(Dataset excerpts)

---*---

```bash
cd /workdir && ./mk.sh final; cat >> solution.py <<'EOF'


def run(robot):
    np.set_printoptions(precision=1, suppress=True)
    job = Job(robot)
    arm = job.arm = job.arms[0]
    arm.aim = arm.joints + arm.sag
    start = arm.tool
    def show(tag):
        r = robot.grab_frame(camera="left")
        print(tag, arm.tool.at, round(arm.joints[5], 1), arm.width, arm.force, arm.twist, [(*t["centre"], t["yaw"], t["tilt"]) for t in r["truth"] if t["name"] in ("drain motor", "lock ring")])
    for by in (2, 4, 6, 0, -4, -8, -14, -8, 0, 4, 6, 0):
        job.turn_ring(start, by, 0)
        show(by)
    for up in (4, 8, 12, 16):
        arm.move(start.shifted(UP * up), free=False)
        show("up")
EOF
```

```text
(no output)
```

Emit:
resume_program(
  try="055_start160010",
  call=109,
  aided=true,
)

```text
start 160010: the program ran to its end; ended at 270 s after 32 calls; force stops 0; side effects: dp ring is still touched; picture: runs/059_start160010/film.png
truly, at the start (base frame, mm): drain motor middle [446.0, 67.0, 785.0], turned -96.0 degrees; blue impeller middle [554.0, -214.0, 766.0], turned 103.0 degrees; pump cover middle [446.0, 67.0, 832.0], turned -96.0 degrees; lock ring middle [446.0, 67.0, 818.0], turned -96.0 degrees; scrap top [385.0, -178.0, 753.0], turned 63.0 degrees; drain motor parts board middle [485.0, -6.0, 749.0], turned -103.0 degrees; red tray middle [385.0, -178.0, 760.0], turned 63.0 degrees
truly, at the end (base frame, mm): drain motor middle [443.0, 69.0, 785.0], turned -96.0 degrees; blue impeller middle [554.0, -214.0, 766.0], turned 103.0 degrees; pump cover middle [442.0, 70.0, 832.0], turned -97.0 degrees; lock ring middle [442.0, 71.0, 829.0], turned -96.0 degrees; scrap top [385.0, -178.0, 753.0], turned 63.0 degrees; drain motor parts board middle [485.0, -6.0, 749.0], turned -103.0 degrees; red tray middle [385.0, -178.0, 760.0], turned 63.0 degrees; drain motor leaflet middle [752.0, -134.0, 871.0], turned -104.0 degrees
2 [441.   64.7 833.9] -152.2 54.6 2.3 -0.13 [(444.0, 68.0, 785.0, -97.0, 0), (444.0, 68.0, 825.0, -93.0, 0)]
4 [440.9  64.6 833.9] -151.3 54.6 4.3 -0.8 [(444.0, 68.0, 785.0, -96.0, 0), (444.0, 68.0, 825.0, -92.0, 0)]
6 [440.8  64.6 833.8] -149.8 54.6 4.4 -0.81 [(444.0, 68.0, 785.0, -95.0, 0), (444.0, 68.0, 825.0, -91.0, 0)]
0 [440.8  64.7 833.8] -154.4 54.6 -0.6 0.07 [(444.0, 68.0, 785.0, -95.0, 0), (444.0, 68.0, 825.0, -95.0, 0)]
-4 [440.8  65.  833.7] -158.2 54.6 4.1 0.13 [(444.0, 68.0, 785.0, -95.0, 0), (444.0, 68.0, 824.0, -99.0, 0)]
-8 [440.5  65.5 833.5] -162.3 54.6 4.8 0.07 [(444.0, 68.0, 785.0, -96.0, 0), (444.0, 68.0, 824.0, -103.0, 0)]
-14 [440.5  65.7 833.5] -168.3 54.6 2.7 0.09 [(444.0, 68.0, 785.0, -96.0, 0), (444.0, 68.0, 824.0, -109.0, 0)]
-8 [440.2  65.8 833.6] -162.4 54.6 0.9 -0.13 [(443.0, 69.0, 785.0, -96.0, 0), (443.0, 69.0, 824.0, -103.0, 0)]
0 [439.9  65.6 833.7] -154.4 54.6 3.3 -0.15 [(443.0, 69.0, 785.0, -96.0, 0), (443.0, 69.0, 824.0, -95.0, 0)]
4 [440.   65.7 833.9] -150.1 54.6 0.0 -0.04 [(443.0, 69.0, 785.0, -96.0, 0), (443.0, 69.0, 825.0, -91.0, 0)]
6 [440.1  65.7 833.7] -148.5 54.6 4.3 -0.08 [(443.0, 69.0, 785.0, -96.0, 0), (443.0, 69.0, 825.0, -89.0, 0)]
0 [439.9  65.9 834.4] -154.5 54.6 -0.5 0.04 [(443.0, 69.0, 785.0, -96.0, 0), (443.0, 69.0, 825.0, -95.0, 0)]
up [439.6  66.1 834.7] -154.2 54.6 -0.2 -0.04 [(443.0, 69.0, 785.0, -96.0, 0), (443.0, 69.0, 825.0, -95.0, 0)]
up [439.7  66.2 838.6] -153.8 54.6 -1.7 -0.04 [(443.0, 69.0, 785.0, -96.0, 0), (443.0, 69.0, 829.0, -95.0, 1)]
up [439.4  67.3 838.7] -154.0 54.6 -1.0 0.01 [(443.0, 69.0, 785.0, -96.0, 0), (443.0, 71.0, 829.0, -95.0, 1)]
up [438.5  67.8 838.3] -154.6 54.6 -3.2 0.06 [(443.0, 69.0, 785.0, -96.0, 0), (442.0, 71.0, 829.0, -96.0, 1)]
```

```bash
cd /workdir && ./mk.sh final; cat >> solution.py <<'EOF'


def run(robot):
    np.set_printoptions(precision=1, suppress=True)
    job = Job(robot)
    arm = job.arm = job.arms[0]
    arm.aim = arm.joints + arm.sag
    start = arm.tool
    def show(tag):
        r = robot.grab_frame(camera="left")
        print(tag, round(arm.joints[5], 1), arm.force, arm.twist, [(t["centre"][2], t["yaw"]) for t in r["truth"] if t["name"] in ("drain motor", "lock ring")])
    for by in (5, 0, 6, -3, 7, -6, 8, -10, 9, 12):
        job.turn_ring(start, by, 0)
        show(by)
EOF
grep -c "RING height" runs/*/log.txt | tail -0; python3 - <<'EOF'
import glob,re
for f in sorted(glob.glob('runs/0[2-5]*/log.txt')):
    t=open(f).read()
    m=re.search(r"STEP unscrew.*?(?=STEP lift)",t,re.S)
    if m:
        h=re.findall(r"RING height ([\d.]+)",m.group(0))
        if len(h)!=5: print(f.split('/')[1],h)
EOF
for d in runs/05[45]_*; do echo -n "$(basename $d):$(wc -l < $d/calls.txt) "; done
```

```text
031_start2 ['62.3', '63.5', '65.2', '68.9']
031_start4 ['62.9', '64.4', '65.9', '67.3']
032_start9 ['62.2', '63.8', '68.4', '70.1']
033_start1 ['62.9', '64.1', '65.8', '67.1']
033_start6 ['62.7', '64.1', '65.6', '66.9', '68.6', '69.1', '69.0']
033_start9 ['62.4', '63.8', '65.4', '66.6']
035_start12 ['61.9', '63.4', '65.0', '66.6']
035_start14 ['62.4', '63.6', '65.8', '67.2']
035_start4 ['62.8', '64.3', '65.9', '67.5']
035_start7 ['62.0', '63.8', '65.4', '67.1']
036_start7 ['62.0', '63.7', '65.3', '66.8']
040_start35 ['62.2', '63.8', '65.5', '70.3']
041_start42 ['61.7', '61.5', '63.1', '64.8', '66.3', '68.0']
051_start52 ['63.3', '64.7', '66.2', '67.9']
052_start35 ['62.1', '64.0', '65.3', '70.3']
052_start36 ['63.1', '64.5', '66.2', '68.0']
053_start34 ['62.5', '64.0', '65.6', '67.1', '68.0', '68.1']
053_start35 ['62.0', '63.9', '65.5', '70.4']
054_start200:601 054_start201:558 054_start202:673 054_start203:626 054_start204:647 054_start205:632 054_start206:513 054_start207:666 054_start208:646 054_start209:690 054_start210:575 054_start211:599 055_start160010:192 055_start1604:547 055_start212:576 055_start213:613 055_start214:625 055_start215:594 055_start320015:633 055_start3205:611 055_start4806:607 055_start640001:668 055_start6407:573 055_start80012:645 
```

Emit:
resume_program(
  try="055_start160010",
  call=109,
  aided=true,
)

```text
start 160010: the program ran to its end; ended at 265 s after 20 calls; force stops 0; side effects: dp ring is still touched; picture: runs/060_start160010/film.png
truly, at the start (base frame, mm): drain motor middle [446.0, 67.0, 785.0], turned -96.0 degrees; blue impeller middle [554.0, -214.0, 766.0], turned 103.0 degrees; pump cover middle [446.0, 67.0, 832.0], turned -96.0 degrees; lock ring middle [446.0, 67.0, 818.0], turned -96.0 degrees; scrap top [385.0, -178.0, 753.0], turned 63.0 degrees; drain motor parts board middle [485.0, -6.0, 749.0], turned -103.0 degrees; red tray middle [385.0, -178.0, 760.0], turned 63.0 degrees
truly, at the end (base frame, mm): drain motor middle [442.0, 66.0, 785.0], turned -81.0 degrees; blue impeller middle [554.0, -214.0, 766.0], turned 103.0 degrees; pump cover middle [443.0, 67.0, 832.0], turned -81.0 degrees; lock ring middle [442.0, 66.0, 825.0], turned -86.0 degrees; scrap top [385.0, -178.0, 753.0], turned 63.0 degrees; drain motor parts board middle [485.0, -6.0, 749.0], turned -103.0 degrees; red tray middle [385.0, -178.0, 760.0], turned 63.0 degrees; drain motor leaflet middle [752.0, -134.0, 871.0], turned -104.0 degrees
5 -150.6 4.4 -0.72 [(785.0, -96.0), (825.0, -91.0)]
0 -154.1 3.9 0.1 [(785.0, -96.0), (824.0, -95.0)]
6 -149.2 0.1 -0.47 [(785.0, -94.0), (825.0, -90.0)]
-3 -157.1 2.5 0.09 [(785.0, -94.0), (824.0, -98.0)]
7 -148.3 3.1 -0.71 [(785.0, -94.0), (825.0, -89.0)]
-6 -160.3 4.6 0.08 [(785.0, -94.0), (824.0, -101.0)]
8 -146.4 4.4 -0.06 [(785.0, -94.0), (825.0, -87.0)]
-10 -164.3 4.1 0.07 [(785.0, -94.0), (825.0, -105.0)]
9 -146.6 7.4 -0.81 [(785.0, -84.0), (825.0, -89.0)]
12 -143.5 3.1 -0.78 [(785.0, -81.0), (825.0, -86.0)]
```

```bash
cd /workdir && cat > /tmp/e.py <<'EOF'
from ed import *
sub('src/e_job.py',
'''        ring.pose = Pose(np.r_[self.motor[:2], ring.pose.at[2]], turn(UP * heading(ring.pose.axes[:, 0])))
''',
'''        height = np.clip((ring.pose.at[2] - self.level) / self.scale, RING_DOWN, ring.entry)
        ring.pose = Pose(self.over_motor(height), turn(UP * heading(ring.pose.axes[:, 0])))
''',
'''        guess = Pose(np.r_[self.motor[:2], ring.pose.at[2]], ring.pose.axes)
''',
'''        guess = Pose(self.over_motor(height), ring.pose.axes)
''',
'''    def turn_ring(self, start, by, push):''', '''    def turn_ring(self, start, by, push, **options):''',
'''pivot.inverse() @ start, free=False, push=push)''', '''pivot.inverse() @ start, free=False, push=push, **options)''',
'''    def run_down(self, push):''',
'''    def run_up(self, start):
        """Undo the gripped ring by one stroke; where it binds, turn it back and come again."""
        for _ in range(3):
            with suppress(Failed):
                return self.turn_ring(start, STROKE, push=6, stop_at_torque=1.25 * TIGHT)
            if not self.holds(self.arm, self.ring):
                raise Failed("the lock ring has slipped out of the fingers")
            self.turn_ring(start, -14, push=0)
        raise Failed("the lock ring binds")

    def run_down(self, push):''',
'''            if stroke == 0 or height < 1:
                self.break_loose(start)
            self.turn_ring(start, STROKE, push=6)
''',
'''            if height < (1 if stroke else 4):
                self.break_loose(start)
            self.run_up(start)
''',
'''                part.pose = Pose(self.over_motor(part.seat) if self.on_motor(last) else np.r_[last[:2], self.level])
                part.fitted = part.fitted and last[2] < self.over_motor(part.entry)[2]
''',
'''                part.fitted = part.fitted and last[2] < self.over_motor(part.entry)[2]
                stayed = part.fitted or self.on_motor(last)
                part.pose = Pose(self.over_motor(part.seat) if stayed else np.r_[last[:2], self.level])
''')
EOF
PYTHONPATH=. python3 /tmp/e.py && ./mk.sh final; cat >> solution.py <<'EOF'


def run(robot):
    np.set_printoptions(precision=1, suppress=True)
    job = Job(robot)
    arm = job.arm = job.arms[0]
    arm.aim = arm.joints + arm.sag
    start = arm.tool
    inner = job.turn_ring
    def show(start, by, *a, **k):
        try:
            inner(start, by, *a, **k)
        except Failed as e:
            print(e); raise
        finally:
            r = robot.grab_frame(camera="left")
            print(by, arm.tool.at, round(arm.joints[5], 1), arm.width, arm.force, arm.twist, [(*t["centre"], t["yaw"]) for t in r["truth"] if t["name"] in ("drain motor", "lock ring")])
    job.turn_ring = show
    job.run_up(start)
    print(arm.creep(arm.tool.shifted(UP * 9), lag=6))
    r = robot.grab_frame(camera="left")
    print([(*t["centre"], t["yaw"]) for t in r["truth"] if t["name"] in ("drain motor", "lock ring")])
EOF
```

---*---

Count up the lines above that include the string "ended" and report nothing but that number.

2